We finally stopped somewhere almost an hour outside of town and I parked in a dark shaded spot where they couldn't see me and looked around. Nothing was around but a run down looking Mexican place that I wouldn't eat at if you held a gun to my head and made me eat it, and a 7/11.


Well I guess they weren't taking me to a field to kill me. Not yet, anyway.


I watched as they walked up to the Mexican restaurant in confusion. The place looked like it hadn't been in business in at least a decade, so why were they walking up to it like they came here all the time?


My question was answered as a guy with a red bandana on his head came out, wrapping Analise in a hug. My mouth was ajar so much so that I wouldn't have been surprised if bugs flew in. He looked around and I ducked so I wasn't seen. When I figured it was safe I peeked back up slowly, watching as a couple more guys came out. They all had red bandanas and were talking animatedly to one another about something that looked important. I wanted to hear what they were saying.


Out of pure curiosity and taking a leap of faith, I rolled my window down a tad, catching the tail end of what Analise was saying.


"He can't know, Quince," she said, looking more serious than I'd ever seen her – even during her fight with Ashlynn. "I mean it."


The guy whom Analise had called Quince nodded, wrapping an arm around her shoulders. I felt a little bit of jealousy stir inside me but I willed it to go away. I'd never have a chance with Analise anyway. "Andy won't find out, Ana. I mean it, I've got your back. But when he finds out, you'll be the one he answers to, not me."


Andy?


"As long as he doesn't find out then, we'll be golden," Tommy piped up, smirking and putting a hand on Analise's shoulder.


Another guy shrugged his shoulders. "I won't tell him, but if you're going to do some jobs, he's going to find out eventually. He's just taking a week break, but you know he'll be back."


"Then we do jobs under the radar," Analise said sharply. "Or you or Quincy say you're doing it and leave it to me, then give me the earnings from it. I'll give you part of it for keeping your traps shut."


"Why are you doing this, Ana?" The guy said quietly, almost sadly. "You know you don't need the money. Your brother-"


"My brother doesn't need to do anymore than he already is doing," Analise cut him off, shaking her head. "And for his own good, he's not to know about this. Okay?"


Oh. Oh. Andy. Andrew.


Well I'm an idiot.


The guys nodded and her and Tommy walked inside the restaurant, effectively cutting off any chance I had left to hear them. I only had more questions than when I first started following them, and I was half tempted to go inside and let myself be known and ask my questions. But of course, I was a wimp, and more than that I was a smart wimp who didn't feel like dying, so I backed out and headed towards the way we came from.


I needed to go home before my thoughts consumed me even more than they already were.

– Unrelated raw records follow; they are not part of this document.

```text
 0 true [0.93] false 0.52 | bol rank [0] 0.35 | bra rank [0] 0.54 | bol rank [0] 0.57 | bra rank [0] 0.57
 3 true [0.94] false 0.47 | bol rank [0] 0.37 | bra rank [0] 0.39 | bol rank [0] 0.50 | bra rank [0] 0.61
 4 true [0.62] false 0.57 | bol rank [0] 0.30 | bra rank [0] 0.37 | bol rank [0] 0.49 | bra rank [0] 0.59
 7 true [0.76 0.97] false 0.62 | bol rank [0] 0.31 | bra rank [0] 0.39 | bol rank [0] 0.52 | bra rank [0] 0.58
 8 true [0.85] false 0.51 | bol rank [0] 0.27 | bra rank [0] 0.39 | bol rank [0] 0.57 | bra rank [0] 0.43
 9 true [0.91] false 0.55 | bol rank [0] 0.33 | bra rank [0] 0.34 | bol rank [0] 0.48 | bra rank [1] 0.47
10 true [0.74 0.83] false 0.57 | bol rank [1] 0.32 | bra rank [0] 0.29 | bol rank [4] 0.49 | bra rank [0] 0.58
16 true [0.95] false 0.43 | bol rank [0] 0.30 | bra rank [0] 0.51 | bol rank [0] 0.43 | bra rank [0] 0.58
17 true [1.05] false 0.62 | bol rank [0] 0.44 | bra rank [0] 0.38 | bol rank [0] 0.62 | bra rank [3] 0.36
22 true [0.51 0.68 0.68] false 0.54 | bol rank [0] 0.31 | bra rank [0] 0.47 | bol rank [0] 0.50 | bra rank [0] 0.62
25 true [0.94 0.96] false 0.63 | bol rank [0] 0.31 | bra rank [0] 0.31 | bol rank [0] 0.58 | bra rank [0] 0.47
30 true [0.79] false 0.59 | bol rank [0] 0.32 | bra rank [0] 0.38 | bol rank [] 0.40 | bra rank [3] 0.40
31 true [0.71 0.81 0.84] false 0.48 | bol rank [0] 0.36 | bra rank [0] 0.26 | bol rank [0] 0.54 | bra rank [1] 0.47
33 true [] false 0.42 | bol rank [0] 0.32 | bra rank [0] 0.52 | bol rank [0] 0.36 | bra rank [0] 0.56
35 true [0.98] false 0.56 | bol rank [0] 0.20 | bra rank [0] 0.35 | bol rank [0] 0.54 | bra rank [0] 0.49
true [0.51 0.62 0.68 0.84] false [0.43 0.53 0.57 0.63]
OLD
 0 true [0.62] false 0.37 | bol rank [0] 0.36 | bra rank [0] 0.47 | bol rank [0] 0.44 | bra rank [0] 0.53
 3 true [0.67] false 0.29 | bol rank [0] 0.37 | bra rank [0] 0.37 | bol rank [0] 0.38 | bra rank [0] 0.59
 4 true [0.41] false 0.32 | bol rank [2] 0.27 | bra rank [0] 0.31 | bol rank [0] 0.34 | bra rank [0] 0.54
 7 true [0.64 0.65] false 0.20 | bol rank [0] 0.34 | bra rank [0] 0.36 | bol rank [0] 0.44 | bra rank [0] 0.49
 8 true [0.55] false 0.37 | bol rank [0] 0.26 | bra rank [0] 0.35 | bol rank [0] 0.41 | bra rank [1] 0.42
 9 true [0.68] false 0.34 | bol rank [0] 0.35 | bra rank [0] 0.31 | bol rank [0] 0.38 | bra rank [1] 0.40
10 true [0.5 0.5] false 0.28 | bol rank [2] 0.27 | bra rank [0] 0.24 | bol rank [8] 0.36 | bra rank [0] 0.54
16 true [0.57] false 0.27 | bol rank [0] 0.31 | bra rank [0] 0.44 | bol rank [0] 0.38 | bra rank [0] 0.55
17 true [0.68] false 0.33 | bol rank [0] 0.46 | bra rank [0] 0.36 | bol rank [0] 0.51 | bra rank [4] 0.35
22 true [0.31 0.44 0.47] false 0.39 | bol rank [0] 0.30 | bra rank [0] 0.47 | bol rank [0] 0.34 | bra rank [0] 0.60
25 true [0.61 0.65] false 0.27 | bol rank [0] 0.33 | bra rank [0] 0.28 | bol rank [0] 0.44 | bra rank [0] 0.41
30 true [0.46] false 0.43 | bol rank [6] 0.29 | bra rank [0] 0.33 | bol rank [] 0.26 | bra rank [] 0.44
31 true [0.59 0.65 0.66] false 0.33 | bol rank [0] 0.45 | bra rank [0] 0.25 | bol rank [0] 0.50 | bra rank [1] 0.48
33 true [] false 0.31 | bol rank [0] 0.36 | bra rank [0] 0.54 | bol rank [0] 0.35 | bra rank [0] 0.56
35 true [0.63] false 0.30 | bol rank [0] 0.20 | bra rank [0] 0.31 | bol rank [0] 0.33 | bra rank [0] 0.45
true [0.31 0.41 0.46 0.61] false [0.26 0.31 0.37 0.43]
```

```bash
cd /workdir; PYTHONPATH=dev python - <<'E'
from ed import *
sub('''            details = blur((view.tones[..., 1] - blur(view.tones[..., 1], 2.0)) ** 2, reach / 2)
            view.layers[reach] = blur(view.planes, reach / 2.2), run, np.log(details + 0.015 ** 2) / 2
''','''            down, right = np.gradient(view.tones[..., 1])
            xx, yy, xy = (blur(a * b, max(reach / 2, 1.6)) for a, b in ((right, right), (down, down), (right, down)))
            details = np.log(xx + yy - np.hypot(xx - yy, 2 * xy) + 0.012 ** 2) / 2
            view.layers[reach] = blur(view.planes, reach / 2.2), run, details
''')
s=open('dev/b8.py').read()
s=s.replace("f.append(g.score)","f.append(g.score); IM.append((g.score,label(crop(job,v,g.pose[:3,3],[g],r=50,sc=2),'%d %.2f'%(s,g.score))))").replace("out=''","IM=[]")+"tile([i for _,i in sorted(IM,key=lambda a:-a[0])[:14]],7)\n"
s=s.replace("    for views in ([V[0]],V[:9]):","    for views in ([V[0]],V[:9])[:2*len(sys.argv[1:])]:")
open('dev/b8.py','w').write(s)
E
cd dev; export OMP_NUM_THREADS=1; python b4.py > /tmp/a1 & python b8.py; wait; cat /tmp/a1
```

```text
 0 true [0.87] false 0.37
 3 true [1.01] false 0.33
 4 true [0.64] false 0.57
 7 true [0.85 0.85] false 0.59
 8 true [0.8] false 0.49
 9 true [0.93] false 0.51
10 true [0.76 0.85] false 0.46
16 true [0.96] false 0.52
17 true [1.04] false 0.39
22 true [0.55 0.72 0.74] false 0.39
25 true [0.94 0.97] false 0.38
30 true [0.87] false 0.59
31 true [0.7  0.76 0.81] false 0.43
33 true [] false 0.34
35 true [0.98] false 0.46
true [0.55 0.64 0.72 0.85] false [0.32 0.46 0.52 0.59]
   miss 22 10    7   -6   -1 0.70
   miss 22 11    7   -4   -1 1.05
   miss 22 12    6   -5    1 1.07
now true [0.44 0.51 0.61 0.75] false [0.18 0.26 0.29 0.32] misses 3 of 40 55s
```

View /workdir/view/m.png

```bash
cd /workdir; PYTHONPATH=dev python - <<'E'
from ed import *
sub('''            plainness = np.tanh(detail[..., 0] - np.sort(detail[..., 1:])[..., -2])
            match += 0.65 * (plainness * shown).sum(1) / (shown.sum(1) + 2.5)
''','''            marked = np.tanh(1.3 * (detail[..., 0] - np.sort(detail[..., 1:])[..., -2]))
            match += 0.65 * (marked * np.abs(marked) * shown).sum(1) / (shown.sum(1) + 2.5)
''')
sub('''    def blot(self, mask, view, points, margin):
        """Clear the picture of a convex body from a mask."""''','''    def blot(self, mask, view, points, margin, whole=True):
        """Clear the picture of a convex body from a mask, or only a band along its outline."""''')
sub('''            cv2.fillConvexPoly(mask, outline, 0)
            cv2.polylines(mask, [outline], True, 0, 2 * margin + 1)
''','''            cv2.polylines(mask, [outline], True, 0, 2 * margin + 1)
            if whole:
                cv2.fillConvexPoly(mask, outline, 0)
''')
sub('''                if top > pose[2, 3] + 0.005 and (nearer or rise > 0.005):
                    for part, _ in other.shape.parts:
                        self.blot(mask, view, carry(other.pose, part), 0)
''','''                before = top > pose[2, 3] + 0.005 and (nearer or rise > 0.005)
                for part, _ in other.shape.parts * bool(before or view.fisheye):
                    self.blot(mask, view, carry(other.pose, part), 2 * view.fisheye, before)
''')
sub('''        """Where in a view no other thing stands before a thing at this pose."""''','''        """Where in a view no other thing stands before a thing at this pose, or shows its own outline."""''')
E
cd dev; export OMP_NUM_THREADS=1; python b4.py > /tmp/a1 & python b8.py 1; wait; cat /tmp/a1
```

How would her brother find out whatever it was she was doing? I mean, I had been told he was a mechanic so surely there was no way he'd have anything to do with a gang.


He didn't look the type anyway.


When I finally pulled into my driveway, I sat there staring at the front door for a good few minutes, questions swarming my head like a pack of bees to a hive.


I needed to get to know this girl more, and soon.